Uncertainty Analysis of Spatiotemporal Models with Point Estimate Methods (PEMs)—The Case of the ANUGA Hydrodynamic Model

Practitioners often neglect the uncertainty inherent to models and their inputs. Point Estimate Methods (PEMs) offer an alternative to the common, but computationally demanding, method for assessing model uncertainty, Monte Carlo (MC) simulation. PEMs rerun the model with representative values of the probability distribution of the uncertain variable. The results can estimate the statistical moments of the output distribution. Hong’s method is the specific PEM implemented here for a case study that simulates water runoff using the ANUGA model for an area in Glasgow, UK. Elevation is the source of uncertainty. Three realizations of the Sequential Gaussian Simulation, which produces the random error fields that can be used as inputs for any spatial model, are scaled according to representative values of the distribution and their weights.
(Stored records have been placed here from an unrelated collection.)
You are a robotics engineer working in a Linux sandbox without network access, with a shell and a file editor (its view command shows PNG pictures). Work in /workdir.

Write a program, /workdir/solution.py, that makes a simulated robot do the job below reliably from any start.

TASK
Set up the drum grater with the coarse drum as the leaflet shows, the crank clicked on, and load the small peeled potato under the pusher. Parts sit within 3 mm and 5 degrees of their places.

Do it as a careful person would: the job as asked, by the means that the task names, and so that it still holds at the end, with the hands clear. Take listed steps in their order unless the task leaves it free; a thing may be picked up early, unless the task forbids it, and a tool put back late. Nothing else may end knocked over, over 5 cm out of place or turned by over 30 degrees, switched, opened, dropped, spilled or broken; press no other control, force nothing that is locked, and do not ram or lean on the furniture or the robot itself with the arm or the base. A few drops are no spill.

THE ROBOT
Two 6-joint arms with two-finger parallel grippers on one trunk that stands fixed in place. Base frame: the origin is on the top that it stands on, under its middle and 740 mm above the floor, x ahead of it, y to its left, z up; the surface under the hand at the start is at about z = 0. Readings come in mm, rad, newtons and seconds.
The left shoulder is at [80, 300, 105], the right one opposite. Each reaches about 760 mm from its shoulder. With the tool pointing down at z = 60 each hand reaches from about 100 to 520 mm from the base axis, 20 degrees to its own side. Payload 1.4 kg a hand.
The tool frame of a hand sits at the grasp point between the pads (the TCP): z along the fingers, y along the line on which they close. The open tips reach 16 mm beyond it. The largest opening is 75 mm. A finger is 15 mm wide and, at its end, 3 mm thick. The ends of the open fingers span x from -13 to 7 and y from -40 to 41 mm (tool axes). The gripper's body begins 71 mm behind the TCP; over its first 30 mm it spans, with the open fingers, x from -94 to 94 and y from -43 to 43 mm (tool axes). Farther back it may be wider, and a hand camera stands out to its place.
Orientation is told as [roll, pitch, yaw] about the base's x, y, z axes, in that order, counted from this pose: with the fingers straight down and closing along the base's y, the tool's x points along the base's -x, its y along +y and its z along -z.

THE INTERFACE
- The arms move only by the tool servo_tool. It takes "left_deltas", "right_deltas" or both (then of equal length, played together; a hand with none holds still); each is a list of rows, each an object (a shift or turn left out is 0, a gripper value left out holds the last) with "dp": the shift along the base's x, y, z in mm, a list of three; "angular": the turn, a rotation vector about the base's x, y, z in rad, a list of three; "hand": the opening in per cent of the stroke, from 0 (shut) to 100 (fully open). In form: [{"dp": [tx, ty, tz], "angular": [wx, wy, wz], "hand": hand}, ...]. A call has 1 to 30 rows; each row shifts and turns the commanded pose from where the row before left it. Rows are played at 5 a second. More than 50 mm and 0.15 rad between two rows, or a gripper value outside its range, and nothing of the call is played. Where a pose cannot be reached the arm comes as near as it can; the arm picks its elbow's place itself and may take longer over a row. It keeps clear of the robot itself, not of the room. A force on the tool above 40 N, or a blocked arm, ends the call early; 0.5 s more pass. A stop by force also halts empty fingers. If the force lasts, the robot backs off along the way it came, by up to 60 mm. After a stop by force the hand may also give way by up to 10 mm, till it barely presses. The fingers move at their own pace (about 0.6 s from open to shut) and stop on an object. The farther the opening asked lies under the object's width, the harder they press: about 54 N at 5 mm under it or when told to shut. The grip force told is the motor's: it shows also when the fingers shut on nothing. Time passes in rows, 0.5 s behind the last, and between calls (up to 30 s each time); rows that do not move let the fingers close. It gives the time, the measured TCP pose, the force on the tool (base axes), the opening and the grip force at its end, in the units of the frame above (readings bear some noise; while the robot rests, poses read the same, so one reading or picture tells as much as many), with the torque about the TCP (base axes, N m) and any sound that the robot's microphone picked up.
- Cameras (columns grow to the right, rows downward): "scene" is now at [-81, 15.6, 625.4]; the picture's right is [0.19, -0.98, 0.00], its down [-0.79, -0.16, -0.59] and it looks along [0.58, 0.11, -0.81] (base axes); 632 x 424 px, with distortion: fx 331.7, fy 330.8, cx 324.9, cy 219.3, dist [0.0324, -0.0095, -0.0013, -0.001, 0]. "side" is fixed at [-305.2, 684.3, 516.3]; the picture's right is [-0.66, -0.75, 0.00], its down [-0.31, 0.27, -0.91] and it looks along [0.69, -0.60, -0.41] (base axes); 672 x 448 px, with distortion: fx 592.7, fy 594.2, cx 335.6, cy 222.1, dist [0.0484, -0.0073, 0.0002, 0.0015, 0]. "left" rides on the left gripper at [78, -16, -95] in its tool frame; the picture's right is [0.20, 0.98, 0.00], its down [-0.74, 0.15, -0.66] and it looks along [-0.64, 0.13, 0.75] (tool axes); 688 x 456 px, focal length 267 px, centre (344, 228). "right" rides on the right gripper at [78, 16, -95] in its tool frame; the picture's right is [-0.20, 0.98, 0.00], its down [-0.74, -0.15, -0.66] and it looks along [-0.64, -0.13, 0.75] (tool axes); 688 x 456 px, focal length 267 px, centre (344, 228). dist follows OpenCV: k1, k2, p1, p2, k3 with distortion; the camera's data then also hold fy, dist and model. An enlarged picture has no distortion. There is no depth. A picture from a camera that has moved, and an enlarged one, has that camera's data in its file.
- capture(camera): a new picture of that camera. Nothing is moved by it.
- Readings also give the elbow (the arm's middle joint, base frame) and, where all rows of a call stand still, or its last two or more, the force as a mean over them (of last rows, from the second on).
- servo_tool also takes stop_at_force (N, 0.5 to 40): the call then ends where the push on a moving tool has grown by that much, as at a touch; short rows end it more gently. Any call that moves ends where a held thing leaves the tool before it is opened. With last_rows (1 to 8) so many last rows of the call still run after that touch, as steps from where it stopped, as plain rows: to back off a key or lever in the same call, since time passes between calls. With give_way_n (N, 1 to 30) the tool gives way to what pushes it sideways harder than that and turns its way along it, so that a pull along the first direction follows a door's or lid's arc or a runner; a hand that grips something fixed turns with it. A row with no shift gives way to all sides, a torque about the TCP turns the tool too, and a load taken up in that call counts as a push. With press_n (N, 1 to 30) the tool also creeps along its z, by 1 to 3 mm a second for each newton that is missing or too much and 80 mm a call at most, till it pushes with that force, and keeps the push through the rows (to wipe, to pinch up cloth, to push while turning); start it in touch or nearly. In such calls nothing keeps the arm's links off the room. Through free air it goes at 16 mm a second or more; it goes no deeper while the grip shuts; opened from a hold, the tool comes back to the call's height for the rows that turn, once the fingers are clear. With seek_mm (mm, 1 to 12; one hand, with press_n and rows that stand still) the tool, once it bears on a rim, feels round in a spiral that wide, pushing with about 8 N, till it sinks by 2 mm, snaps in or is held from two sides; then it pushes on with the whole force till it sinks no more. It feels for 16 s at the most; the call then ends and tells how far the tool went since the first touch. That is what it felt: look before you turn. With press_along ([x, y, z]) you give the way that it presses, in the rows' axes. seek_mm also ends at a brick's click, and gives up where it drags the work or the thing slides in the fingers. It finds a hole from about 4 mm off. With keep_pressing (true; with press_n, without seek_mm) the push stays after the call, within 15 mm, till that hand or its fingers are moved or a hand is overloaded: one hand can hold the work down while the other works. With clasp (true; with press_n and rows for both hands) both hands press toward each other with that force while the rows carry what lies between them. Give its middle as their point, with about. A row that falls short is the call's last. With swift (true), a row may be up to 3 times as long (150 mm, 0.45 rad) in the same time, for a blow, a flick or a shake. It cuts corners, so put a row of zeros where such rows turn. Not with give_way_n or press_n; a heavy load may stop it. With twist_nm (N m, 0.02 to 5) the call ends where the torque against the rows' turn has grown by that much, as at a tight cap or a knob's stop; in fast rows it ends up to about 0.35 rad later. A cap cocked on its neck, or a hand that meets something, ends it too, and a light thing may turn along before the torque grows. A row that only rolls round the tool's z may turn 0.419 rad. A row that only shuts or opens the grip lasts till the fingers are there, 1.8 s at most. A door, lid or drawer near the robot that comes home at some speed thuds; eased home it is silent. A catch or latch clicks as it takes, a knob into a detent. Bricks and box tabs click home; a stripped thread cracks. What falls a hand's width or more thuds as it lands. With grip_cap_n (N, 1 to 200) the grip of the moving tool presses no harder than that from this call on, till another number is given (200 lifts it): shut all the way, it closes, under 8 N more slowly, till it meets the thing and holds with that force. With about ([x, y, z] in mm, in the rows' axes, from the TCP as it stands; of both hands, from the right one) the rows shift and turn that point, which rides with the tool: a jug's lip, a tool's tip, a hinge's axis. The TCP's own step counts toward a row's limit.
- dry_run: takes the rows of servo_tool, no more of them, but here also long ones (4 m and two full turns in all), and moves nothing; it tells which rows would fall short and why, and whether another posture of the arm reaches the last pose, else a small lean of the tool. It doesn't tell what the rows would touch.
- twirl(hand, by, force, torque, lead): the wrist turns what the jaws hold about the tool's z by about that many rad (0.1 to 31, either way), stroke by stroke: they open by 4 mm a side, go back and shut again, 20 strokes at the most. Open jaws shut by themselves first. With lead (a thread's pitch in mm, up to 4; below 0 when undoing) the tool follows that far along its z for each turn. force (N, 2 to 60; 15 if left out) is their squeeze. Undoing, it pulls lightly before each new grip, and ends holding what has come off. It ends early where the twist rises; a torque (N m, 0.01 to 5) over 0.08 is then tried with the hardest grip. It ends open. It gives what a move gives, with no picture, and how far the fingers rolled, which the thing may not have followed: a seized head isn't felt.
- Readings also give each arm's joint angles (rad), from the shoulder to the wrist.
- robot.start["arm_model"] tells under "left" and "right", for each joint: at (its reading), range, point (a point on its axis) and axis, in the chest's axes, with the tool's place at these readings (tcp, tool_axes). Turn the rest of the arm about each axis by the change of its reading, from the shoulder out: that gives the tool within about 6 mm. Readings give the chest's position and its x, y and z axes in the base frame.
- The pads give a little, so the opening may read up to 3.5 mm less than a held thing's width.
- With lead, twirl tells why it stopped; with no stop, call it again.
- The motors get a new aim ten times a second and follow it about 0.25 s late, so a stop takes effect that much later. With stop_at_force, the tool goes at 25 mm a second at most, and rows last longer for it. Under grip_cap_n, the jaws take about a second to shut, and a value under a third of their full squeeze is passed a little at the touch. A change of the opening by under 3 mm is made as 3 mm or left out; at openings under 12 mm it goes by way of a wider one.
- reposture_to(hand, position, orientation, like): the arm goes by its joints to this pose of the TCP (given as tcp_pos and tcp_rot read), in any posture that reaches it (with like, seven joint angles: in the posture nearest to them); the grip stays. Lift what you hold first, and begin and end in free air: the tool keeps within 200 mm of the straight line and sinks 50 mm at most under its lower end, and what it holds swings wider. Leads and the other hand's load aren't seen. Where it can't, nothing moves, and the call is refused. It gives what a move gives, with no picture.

The output from a MC simulation is used for validation. A comparison of the first two statistical moments indicates that Hong’s method tends to underestimate the first moment and overestimate the second moment. Model efficiency performance measures validate the usefulness of Hong’s method for the approximation of the first two moments, despite the method suffering from outliers. Estimation was less accurate for higher moments but the moment estimates were sufficient to use the Grams-Charlier Expansion to fit a distribution to them. Regarding probabilistic flood-inundation maps, Hong’s method shows very similar probabilities in the same areas as the MC simulation. However, the former requires just three 11-minute simulation runs, rather than the 500 required for the MC simulation. Hong’s method therefore appears attractive for approximating the uncertainty of spatiotemporal models.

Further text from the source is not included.